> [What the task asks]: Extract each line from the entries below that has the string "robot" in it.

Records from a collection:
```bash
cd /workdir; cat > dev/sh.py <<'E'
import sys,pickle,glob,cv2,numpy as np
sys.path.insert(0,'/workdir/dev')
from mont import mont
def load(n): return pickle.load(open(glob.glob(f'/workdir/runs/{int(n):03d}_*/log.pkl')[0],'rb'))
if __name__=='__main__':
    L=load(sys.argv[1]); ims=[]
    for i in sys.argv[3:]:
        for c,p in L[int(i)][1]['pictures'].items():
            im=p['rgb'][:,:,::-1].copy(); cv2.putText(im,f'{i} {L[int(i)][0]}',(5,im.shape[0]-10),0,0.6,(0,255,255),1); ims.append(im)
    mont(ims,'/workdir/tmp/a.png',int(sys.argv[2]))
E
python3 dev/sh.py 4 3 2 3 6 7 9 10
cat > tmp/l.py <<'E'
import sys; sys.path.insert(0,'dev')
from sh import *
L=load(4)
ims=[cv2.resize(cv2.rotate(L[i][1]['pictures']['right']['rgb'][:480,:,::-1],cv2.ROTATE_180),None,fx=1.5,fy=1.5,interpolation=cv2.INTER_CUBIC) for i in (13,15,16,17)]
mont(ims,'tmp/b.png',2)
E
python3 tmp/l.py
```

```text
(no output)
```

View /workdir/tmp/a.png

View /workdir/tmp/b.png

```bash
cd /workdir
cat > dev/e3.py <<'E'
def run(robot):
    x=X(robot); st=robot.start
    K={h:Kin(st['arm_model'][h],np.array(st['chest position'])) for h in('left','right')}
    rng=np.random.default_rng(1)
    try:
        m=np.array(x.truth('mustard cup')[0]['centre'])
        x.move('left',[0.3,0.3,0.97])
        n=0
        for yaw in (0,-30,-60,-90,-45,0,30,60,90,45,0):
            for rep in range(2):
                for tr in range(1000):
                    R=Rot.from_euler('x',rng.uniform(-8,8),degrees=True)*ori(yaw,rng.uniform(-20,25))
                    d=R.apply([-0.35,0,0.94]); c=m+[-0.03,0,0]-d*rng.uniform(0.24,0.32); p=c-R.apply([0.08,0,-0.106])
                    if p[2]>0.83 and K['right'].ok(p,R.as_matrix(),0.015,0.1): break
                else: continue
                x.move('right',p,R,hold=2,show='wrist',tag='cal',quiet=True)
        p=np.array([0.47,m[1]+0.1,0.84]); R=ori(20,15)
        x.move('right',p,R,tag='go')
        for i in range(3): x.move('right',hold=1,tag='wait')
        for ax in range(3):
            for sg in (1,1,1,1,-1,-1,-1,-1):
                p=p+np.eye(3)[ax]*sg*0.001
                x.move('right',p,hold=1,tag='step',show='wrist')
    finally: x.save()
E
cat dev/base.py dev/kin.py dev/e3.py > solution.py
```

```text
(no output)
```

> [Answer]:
def run(robot):
    x=X(robot); st=robot.start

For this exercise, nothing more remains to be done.